Uncle Eddie appears, having let himself in the backdoor.
“Would you just lay off the poor kid?”
“Stay out of it, Eddie.”
“I’m just saying—”
“What do you know about raising kids?”
“I thought you were talking about the garden.”
“What sacrifices have you ever had to make?”
“Is this a contest? You win, Angie. You’ve made more sacrifices than I have. What does that have to do with anything?”
“This is none of your business, Eddie.”
“Angie, c’mon . . . She just wants to plant the garden.”
Alice considers stepping into the fray and then thinks better of it when Angie’s next tirade turns into tears, and Uncle Eddie takes her in his arms. Angie’s sobs are so loud and so ragged Alice would like to put her hands over her ears or turn on the radio to drown out the sounds and the feelings, but she can’t move. It’s kind of like watching a car wreck, only scarier.
When Angie finally pulls herself together, Alice turns away and very carefully, very quietly finishes setting the table.
And then it’s as though they all make a silent pact to pretend that everything is fine, everything is perfectly normal as they navigate the minefield that is dinner.
After dinner, Alice stands next to Gram at the sink drying dishes while Mom and Uncle Eddie smooth things over with a bottle of wine in the living room.
“Good pie, huh?” Gram says.
“Yeah,” Alice agrees, looking out the kitchen window through the rain, squinting to see the garden.
“Maybe a bit too much sugar.”
Alice hands the pie plate back. “You missed a spot.”
“I did not!”
“Right there.”
“You remember Grampa?” Gram asks.
“Of course!”
“From before he got sick?”
Alice thinks of the hospital and the blue-striped bathrobe he insisted on bringing from home, but then she remembers sitting on his lap on the maroon velvet couch in the big old house and Grampa reading to her,
The Girl of the Limberlost
, she thinks it was.
“He’d do all the voices when he read to me.”
“That’s right.”
“And he always smelled good.”
“Bay rum.”
Gram hands her a mixing bowl to dry.
“He was a good-looking man.”
“Gram!”
“What? He
was
.”
“Are you twinkling, Gram?”
“And lovable; he had this sweetness.”
“Sweet as pie?”
“Maybe that’s why Char always wanted more sugar. If she could’ve had Grampa, she’d have been waking up with sweetness every day of her life.”
“Wait a minute—”
“Her whole life that girl loved sugar. Spoonfuls in her coffee, on her oatmeal. It makes my teeth ache just thinking about it.”
“Maybe that’s what made her so sweet.”
“Ha! My sister was a barracuda!”
“She was not!”
“Get in between Char and what she wanted and watch out!”
“What did she want?”
“Oh, that’s ancient history.”
“C’mon, Gram.”
Gram hands Alice the roasting pan.
“Grampa. Before he was Grampa, of course.”
“What?”
“Stopped speaking to me for nearly a year when James fell in love with me.”
“You’re kidding me.”
“And then she married his brother Bobby. And never, ever stopped flirting with James.”
“But you loved her—”
“Of course I loved her. She was my little sister. Doesn’t mean we didn’t have our issues.”

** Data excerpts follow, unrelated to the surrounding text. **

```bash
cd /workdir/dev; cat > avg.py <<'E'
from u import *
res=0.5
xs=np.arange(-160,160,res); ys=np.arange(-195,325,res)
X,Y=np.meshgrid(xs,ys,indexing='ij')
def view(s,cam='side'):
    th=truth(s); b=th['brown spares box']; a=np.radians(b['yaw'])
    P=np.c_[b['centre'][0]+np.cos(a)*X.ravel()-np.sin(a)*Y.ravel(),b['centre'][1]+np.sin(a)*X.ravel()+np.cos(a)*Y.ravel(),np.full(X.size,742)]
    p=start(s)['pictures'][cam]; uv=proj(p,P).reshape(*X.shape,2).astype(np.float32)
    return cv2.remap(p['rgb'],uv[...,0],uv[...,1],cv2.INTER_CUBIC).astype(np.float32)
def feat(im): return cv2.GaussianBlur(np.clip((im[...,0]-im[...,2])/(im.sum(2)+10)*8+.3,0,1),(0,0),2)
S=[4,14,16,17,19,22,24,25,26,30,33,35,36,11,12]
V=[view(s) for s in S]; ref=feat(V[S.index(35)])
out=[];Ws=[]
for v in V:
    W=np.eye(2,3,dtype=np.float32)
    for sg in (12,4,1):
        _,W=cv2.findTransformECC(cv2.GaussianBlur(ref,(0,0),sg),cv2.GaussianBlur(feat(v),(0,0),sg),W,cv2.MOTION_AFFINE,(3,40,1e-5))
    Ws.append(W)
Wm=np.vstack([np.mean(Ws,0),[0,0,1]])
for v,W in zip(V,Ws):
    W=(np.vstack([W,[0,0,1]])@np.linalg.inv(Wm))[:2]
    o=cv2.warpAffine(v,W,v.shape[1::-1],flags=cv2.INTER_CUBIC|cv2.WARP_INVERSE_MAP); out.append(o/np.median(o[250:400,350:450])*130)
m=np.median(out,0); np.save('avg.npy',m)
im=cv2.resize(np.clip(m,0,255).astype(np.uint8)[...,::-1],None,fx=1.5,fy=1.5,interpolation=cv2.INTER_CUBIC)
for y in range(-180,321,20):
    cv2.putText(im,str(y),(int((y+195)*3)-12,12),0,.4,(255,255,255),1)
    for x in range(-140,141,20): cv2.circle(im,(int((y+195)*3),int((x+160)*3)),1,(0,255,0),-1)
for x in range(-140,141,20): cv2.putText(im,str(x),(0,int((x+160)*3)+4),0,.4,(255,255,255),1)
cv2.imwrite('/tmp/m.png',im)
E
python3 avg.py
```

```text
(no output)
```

Ellie walks into the kitchen and pulls her recorder out of its case.
“Check this out,” Ellie says, unfolding a list of words. ”
Cabbaged
and
fabaceae
, each eight letters long, are the longest words that can be played on a musical instrument.”
And then she plays them on her recorder.
Alice looks at Gram and bites her lip to keep from laughing.
“What does
fabaceae
mean?” Gram wants to know.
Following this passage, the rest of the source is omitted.